Santa Barbara's tourism industry posted its highest numbers in city history last year, revealing that more people are visiting the area and contributing more cash to city coffers.
The fiscal year that ended June 30 posted its highest numbers to date, with $16.82 million in transient occupancy tax, or TOT, coming into the treasury.
The city's TOT is also known as the bed tax, which is charged by local hoteliers as visitors stay in their accommodations.
The city reached and exceeded its pre-recession levels in 2012, according to city treasury manager Genie Wilson.
In June, the city collected $1.67 million in TOT, a 7.9 percent increase from June 2013, according to a statement issued this week from the city's treasury.
The city said the increase is below the growth rates realized most of the year, which might be due to the fact that there was one fewer weekend day this year than last year.

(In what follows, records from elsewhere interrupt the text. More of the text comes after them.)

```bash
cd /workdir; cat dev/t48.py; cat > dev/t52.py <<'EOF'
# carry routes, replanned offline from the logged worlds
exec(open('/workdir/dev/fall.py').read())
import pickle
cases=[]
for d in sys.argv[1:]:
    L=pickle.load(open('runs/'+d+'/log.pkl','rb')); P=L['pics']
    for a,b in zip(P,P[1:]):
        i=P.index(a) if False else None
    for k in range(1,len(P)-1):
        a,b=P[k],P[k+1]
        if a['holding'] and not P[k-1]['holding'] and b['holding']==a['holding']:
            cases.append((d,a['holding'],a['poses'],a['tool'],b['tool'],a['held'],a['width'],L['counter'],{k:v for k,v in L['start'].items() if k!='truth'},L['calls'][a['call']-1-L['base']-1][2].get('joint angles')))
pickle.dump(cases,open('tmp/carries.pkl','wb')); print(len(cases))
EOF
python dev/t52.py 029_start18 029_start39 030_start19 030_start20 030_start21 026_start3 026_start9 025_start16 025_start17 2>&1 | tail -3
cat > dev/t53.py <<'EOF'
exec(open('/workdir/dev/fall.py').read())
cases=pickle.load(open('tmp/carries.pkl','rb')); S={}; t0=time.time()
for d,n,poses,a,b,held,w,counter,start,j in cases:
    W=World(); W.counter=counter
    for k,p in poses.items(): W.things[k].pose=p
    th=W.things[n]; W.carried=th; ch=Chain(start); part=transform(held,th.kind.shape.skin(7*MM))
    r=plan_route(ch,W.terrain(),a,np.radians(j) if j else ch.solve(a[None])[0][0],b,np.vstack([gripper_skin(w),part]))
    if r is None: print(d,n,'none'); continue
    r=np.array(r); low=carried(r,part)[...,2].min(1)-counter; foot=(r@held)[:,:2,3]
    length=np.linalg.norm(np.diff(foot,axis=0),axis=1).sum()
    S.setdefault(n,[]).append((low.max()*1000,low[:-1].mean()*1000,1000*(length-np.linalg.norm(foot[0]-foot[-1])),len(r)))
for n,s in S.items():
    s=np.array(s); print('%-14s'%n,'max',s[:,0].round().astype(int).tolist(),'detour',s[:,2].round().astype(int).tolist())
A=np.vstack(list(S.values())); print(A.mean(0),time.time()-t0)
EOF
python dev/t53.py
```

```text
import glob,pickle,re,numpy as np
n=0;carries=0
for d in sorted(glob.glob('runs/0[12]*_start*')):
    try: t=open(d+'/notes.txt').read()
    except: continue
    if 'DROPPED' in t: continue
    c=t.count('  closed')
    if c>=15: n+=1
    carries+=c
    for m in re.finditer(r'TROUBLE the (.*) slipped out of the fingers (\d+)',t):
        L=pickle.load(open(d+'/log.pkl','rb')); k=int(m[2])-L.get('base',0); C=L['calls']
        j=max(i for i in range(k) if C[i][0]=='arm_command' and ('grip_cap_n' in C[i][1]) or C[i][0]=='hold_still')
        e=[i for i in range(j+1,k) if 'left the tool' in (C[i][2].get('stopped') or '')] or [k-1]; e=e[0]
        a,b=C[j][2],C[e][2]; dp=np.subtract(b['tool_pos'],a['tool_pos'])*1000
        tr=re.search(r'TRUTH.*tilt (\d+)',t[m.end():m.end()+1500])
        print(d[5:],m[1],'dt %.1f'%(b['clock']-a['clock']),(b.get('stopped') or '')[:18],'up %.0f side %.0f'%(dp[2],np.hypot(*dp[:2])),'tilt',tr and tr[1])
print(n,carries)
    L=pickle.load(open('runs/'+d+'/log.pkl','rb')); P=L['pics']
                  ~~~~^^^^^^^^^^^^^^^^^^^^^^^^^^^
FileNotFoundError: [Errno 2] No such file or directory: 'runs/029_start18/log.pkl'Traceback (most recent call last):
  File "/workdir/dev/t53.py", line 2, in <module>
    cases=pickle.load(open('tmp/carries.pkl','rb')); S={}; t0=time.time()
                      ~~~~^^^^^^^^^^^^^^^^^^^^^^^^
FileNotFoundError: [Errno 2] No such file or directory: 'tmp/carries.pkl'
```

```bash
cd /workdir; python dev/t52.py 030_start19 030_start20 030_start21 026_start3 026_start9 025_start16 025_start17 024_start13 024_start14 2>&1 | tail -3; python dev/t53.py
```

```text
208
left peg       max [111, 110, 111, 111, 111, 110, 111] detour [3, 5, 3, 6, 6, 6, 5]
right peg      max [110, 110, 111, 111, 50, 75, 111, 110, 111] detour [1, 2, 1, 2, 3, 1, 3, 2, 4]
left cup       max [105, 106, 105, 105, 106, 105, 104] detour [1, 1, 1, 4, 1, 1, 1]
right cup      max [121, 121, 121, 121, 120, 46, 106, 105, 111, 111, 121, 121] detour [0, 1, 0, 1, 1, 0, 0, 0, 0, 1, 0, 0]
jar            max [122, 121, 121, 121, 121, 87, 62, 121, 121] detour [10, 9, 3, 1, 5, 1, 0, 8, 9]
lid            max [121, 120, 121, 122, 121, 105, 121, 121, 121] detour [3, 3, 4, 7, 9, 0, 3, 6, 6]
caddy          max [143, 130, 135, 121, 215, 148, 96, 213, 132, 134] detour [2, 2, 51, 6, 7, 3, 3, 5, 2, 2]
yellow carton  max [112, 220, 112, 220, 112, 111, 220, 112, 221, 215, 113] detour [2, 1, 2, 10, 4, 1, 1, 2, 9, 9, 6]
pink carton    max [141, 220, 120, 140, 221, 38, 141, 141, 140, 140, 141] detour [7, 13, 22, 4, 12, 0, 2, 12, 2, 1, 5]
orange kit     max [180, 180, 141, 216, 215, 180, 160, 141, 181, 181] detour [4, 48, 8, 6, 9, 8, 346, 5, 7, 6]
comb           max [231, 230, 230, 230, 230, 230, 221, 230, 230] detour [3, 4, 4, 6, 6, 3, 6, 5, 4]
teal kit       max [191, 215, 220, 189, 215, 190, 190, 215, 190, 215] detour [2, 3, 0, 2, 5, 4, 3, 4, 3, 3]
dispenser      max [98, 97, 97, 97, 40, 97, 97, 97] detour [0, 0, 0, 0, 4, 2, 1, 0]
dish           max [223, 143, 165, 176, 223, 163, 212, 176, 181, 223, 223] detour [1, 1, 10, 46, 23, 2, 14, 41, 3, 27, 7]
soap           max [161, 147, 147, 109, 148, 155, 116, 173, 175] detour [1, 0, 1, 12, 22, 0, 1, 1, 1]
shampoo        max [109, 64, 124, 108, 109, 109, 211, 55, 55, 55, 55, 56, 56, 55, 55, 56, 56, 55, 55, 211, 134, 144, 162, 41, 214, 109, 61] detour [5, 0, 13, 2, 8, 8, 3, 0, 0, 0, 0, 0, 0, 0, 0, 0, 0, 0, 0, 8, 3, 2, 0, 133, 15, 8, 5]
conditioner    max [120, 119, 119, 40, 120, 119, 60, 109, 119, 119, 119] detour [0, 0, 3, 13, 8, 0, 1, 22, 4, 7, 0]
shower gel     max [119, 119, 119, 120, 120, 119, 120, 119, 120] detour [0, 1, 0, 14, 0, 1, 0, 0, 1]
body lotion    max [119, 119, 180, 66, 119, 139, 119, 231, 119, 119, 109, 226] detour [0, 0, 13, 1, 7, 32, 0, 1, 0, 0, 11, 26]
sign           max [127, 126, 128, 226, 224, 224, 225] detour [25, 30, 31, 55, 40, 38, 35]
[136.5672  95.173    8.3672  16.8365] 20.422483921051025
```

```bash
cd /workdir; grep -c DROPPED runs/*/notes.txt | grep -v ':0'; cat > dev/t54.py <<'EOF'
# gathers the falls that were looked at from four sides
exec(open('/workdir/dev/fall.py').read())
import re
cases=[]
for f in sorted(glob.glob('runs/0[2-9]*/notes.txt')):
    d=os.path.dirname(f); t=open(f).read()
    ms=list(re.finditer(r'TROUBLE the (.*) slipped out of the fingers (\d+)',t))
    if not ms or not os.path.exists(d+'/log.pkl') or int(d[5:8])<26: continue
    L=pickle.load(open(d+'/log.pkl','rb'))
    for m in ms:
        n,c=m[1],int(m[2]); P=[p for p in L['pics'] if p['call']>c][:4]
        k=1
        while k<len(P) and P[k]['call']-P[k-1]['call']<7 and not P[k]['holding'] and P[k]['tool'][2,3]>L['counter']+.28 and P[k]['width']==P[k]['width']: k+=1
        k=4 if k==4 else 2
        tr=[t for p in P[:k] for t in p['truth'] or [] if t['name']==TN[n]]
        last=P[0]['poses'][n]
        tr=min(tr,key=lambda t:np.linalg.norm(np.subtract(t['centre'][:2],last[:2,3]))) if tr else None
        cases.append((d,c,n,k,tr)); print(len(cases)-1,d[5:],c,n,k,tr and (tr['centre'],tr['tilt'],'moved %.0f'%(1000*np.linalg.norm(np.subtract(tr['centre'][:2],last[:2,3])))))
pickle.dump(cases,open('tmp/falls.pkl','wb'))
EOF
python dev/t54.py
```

Over the past year, the city has collected $16.82 million in TOT, a 14.6 percent increase from the previous year.
Santa Barbara County's South Coast also saw a 7.4 percent increase in the average daily rate and a 3.45 percent increase in occupancy over the last year, according to Visit Santa Barbara, a group that promotes tourism in the area.
“As a post-recession economic driver, tourism has returned with notable force,” Visit Santa Barbara's Kathy Janega-Dykes said in a statement.
People are traveling again and coming to the South Coast, she said, adding that the group is continuing to work to market aggressively to people planning trips.
The tourism industry on the South Coast generates $1.5 billion in visitor-related spending annually and supports 12,000 jobs, according to Visit Santa Barbara.
The organization maintains they've helped more than double the amount of lodging generated revenue in the area from $28 million in 2010-11 to a projected $59 million in 2013-14.
The group's programs expanded over the past three years with funding from a Tourism Business Improvement District, or TBID, which will help the organization invest in a new advertising campaign and brand identity.